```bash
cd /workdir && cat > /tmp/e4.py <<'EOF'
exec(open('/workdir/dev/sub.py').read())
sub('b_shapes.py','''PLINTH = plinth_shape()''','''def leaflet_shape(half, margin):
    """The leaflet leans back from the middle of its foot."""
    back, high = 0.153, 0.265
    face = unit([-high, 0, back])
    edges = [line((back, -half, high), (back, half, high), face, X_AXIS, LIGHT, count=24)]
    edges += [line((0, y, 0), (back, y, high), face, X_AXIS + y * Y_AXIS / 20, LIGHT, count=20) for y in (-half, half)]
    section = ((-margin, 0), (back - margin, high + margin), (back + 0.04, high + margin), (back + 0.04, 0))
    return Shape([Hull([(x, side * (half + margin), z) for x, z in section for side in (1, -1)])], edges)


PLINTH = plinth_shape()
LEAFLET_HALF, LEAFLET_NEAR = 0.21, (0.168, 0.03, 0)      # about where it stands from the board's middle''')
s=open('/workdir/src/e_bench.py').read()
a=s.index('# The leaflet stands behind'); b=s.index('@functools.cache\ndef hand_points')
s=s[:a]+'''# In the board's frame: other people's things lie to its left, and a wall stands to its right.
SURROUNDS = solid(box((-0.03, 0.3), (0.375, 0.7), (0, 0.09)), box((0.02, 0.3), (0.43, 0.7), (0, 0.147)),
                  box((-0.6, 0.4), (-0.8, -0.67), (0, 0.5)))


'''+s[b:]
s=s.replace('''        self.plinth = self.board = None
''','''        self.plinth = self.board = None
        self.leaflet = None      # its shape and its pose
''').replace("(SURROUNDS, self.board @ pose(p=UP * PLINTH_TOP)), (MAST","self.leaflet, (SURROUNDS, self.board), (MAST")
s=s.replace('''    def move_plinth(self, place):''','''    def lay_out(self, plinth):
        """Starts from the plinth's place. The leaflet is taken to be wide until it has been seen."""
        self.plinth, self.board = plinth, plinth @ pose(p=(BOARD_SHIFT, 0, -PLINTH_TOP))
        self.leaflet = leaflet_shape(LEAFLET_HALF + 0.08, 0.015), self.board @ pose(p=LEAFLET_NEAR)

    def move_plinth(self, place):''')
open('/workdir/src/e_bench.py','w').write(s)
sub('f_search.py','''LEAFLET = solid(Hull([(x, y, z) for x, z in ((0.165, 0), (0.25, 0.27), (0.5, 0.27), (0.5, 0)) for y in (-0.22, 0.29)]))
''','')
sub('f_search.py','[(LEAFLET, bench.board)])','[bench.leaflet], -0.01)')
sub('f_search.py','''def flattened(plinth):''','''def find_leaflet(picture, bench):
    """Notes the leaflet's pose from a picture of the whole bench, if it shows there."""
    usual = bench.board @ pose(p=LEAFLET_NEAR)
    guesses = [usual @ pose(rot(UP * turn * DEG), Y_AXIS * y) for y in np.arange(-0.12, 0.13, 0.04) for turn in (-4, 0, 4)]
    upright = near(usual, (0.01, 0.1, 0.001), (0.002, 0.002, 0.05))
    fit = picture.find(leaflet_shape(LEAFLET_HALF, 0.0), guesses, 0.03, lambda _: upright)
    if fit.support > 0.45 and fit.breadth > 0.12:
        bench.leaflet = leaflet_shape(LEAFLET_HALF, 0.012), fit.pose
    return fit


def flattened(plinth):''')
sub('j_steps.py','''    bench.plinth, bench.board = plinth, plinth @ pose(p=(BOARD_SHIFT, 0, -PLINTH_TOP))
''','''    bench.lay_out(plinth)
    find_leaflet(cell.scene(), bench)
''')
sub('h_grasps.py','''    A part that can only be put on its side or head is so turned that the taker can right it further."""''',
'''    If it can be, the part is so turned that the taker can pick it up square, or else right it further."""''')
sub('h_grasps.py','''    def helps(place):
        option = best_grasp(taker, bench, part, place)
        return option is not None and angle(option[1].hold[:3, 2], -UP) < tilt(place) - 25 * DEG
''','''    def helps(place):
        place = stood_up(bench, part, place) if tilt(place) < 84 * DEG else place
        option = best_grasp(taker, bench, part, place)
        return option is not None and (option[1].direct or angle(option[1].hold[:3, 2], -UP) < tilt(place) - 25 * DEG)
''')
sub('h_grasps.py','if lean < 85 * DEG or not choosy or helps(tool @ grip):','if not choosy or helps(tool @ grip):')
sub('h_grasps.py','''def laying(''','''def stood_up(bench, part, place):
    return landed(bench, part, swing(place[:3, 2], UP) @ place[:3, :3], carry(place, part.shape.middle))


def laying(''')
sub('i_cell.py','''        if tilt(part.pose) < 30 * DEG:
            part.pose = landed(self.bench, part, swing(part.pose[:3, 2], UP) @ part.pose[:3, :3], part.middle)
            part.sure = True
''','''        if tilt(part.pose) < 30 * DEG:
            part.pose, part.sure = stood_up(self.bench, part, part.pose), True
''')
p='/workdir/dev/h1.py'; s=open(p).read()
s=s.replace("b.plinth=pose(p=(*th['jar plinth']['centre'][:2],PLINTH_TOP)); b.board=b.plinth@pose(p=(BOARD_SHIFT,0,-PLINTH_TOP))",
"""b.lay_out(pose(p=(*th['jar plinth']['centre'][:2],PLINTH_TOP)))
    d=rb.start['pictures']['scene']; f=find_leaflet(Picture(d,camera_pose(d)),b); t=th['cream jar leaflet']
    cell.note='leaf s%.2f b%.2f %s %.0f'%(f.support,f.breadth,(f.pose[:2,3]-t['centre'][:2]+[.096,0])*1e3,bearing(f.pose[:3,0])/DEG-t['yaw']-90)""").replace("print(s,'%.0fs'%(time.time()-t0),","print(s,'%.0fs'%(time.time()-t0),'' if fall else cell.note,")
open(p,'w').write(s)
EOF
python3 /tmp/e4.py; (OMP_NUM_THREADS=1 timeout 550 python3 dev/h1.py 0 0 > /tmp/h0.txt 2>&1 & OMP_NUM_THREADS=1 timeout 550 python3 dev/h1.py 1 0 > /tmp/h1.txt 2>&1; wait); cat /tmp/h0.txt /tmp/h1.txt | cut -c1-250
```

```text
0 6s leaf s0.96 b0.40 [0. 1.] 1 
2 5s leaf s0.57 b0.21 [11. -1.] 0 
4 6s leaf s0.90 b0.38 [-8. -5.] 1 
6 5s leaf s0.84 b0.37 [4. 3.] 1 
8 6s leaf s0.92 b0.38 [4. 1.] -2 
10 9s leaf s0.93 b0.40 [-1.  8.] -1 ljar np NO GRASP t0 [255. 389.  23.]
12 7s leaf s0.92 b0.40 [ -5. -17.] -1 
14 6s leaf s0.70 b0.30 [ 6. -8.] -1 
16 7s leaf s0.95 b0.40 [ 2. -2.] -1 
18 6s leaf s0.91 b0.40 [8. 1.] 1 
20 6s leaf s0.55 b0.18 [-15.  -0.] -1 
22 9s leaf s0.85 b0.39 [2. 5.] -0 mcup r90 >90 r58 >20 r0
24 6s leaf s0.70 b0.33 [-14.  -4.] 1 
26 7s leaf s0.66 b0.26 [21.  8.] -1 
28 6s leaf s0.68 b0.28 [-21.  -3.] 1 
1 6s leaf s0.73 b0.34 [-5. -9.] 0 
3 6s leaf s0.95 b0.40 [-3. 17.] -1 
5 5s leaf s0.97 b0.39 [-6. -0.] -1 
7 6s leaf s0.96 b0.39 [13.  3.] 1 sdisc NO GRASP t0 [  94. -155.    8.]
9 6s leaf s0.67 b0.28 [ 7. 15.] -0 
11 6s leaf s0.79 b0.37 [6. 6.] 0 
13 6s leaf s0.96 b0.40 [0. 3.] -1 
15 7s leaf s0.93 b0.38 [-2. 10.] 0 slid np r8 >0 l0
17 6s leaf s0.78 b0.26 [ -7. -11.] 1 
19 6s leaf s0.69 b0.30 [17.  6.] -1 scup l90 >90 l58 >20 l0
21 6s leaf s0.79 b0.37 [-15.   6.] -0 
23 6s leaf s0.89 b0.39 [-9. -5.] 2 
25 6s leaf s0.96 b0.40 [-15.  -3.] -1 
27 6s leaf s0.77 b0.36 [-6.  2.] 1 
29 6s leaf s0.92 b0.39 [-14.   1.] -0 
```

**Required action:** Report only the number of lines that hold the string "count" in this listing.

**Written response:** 2